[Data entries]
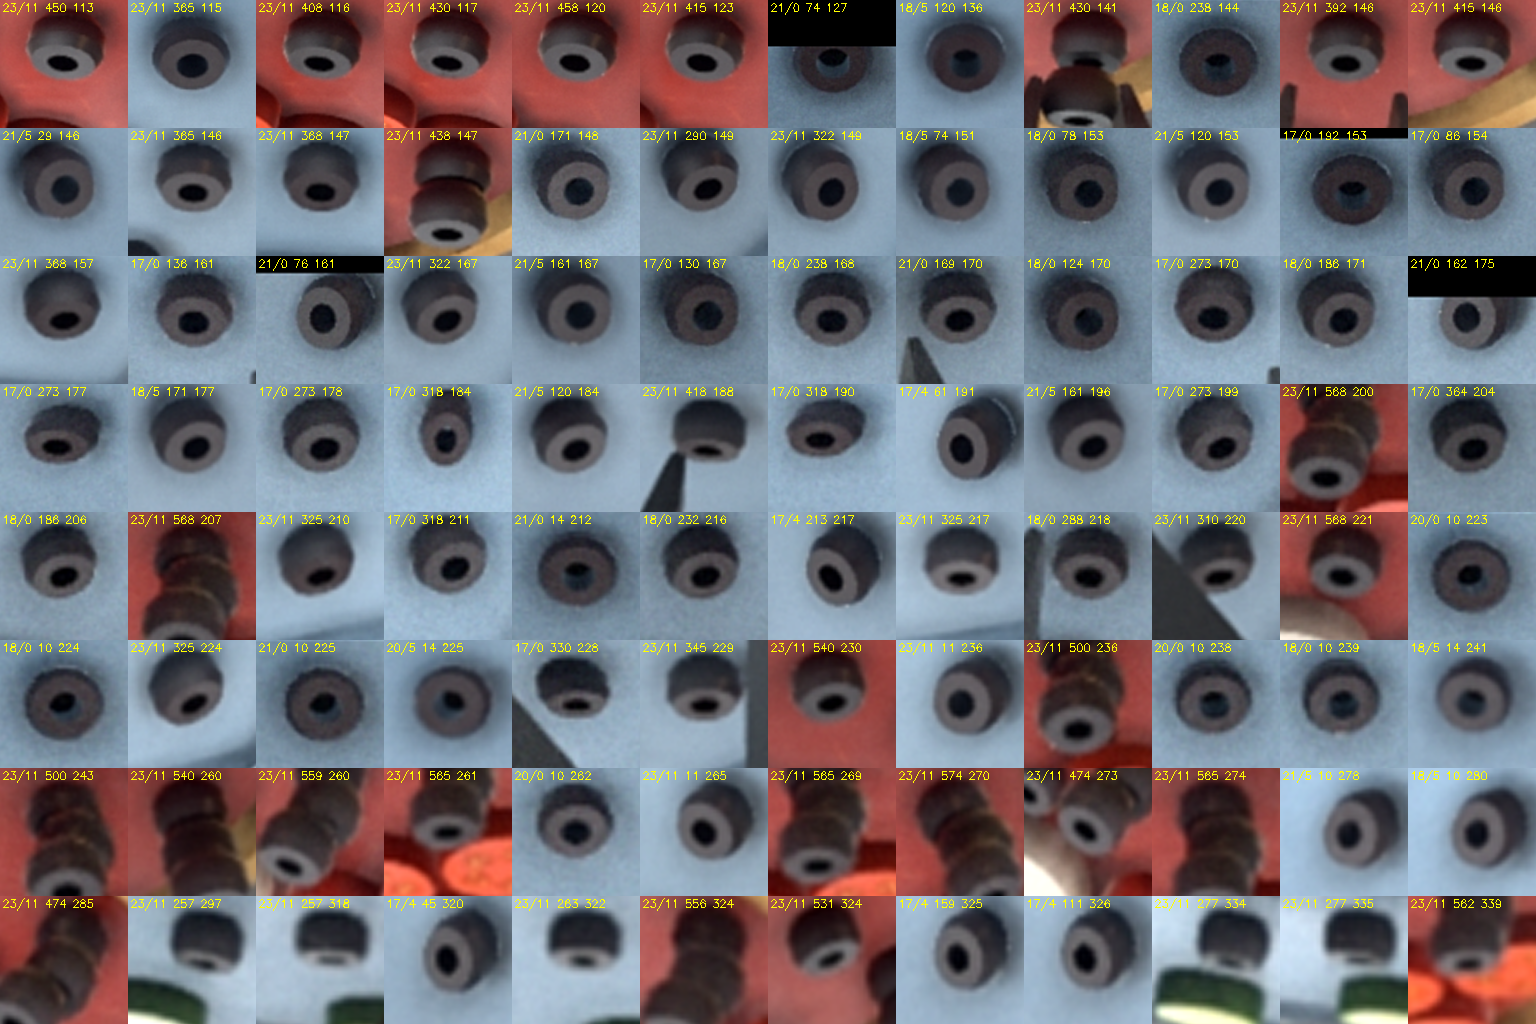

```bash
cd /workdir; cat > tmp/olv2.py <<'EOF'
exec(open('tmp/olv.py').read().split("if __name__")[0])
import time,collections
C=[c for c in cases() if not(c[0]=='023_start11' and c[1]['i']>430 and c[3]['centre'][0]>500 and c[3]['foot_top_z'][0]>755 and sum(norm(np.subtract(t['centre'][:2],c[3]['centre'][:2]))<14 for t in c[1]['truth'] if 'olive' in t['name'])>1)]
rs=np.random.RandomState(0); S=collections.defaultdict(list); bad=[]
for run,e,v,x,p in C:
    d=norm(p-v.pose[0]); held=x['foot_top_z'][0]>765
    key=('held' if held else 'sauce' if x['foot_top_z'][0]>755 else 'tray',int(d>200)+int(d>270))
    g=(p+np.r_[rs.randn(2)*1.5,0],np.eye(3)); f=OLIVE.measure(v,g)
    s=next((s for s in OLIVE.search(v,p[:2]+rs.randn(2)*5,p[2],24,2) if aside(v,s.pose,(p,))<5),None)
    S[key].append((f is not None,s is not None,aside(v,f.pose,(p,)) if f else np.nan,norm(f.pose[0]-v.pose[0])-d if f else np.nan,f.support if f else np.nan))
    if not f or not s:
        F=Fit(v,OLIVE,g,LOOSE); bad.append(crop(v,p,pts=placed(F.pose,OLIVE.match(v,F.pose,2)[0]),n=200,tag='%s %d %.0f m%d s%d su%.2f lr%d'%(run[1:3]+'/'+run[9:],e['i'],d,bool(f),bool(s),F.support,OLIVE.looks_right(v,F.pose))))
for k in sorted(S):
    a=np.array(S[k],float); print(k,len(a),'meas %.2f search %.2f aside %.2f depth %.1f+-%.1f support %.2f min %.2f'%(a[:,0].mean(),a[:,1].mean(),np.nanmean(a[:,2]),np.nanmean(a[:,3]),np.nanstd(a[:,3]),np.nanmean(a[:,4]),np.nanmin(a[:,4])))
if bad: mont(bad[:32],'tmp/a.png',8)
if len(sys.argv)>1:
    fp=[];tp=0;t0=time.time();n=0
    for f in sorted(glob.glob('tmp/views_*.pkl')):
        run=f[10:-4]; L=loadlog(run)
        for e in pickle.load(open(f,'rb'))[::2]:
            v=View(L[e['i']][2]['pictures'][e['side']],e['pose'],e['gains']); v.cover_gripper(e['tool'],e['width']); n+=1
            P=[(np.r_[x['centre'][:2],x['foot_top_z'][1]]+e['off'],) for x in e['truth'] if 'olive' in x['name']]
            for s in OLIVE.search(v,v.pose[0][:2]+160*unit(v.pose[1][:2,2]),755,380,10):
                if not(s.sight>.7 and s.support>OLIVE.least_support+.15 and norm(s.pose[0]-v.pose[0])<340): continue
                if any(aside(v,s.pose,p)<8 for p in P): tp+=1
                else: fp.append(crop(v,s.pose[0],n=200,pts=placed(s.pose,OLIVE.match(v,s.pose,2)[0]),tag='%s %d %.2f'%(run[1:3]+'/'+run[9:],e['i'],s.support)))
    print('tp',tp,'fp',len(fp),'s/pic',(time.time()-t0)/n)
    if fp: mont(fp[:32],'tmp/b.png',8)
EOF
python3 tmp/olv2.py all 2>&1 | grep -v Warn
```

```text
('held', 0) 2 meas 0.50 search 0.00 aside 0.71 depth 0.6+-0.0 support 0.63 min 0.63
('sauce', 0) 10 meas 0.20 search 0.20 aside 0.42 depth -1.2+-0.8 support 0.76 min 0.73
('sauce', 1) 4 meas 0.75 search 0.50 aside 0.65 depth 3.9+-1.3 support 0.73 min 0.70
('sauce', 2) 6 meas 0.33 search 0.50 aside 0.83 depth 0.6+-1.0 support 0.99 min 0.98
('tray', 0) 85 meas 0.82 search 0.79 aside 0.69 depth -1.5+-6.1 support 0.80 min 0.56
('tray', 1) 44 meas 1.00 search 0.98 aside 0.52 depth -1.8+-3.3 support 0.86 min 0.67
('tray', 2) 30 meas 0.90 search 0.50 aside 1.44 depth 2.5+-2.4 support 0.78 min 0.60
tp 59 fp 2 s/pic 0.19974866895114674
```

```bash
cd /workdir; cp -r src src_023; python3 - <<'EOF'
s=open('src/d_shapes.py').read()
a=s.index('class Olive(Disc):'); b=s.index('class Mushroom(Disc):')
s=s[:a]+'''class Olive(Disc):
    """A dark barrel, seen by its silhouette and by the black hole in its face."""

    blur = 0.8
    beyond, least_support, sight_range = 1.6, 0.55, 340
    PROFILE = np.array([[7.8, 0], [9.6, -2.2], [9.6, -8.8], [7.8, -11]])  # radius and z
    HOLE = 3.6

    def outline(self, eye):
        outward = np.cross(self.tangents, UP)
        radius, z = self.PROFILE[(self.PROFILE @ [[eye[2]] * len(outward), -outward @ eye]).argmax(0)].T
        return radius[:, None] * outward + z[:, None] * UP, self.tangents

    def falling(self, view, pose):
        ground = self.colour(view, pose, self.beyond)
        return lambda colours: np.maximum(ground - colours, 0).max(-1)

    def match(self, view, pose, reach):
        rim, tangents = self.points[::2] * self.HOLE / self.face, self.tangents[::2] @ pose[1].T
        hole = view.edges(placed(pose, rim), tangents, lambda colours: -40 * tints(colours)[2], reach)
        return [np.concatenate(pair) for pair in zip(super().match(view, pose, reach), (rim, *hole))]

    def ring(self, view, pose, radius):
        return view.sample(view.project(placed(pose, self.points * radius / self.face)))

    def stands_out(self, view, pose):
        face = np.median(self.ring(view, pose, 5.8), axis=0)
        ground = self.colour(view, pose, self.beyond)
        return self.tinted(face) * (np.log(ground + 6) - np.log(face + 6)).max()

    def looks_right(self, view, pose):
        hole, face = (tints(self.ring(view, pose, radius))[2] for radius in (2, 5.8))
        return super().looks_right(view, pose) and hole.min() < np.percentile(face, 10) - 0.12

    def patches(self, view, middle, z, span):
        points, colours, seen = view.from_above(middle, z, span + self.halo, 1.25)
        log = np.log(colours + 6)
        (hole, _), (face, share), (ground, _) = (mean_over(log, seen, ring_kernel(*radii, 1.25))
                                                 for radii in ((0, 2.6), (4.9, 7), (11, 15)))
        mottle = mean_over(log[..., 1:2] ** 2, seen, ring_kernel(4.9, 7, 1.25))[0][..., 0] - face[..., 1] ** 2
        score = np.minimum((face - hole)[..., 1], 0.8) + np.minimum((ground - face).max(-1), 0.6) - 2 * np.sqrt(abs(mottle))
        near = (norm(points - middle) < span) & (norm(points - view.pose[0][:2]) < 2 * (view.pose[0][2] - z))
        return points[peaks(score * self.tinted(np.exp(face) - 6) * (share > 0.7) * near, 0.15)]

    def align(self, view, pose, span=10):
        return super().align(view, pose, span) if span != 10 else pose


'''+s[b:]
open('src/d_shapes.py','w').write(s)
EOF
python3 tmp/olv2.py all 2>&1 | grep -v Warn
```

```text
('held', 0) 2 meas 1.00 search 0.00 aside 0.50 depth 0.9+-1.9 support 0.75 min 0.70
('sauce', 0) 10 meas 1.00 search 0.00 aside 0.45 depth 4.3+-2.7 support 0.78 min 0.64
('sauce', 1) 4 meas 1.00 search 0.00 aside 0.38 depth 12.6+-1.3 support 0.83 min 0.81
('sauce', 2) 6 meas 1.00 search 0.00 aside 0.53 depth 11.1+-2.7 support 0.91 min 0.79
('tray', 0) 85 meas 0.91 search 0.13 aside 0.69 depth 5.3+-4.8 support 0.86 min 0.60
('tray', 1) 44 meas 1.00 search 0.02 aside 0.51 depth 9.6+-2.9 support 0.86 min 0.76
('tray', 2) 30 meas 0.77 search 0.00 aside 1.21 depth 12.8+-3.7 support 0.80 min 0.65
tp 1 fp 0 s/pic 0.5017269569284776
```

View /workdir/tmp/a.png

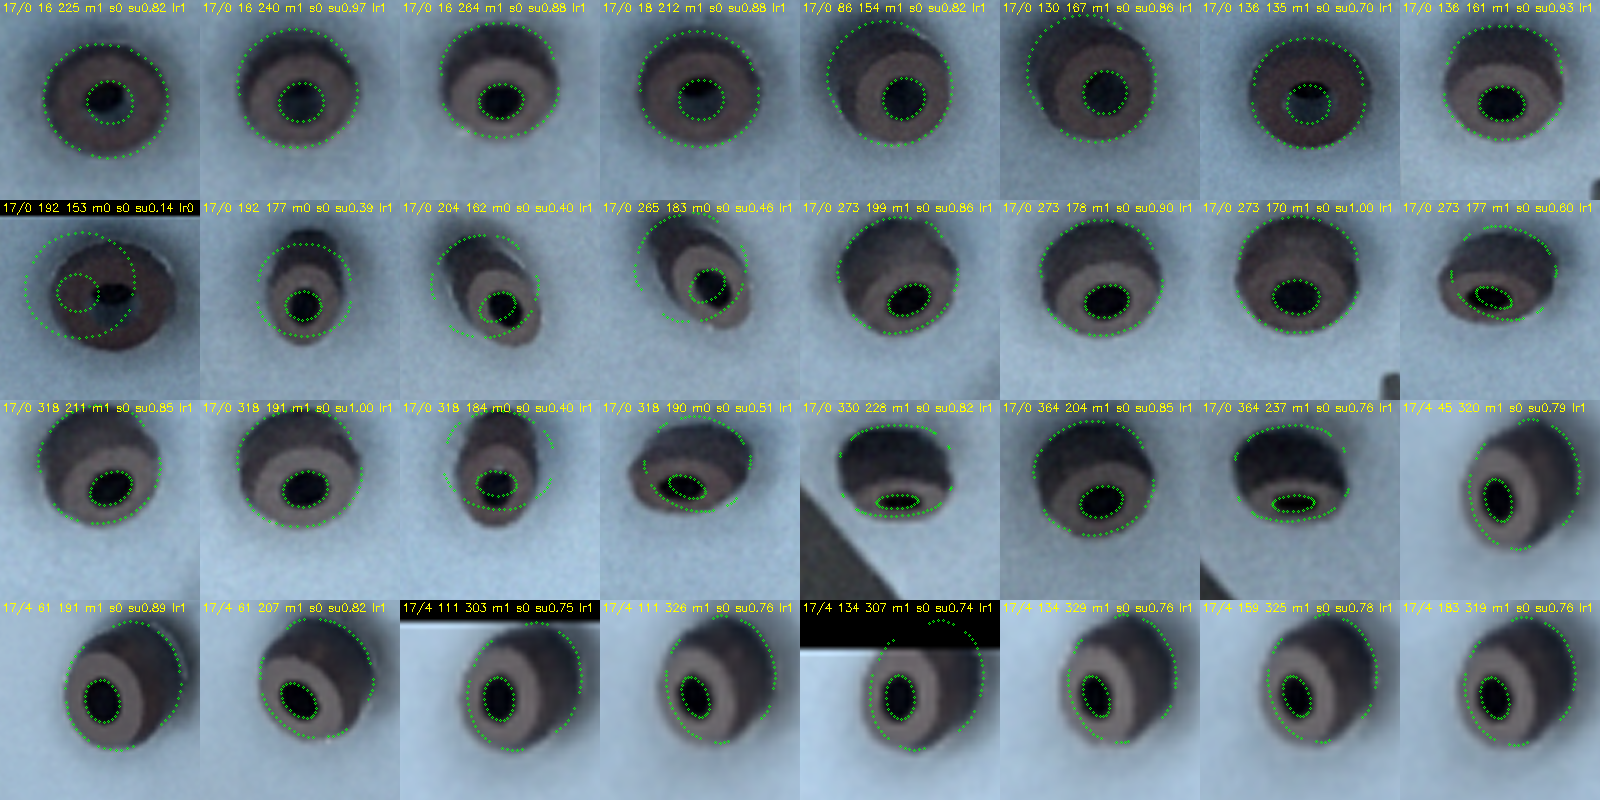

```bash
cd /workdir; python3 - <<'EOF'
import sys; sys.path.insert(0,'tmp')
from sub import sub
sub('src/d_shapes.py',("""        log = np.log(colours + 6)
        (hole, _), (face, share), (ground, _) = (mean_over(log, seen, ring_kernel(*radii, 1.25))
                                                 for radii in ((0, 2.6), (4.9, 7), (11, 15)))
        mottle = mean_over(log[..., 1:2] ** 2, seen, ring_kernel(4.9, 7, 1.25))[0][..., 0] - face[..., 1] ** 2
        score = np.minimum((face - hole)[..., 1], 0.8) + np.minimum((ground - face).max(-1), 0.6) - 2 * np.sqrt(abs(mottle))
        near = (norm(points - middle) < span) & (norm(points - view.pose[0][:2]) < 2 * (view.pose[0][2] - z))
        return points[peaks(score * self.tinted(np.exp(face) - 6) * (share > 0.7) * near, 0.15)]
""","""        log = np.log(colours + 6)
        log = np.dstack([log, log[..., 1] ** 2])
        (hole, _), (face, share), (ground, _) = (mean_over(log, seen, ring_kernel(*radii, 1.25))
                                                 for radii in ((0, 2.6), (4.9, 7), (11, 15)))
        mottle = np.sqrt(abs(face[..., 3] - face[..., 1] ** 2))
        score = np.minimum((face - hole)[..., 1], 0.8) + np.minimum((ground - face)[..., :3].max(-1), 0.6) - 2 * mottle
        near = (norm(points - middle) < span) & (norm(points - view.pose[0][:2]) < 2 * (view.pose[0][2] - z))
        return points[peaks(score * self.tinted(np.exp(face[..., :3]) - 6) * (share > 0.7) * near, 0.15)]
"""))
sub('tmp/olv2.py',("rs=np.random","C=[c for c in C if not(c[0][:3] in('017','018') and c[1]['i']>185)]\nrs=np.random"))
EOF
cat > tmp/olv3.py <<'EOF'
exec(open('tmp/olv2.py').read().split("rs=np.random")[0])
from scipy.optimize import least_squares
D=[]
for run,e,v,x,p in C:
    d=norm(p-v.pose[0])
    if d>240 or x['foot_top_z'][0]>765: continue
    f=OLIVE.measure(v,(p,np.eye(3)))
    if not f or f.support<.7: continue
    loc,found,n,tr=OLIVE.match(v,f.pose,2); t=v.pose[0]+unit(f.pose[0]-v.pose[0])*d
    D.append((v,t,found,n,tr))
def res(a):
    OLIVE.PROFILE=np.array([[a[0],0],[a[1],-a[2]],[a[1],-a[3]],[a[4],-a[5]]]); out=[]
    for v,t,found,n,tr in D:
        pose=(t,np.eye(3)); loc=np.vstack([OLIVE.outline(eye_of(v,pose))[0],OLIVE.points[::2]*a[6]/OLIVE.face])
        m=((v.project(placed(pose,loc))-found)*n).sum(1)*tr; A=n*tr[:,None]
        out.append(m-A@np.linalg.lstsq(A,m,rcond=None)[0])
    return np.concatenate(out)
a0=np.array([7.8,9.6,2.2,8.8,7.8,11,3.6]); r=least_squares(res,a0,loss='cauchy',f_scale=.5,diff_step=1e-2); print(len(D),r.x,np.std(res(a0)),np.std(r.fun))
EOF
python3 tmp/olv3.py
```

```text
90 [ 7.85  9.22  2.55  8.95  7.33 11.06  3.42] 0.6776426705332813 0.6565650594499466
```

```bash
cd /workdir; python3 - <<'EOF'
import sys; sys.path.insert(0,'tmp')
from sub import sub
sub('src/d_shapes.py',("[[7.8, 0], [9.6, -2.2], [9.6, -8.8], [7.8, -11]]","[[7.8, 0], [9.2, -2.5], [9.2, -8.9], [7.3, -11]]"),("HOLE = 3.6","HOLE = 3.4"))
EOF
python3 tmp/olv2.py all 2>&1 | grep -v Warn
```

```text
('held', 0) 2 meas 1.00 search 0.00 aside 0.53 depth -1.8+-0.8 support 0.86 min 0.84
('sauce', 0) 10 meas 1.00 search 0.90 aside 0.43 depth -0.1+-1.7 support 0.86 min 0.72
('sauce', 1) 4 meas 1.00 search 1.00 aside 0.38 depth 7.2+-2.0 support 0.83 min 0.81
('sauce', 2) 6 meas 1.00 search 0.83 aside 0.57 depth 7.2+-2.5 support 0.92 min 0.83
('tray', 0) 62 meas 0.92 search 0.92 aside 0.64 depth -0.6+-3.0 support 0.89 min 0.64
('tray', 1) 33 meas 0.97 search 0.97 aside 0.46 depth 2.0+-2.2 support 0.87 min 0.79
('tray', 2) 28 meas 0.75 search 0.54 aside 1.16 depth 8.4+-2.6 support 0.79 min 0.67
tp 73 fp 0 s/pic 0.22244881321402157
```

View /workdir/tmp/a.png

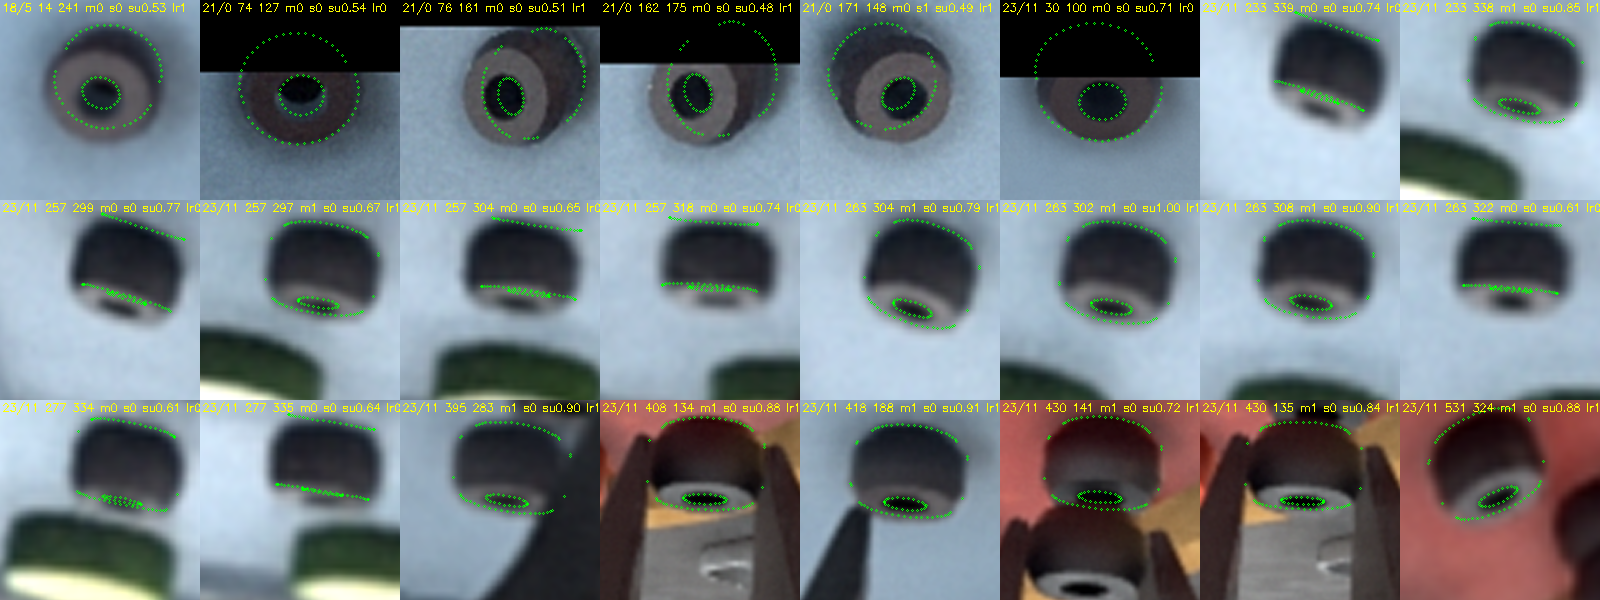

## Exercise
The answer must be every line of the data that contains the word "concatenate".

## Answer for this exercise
        return [np.concatenate(pair) for pair in zip(super().match(view, pose, reach), (rim, *hole))]
    return np.concatenate(out)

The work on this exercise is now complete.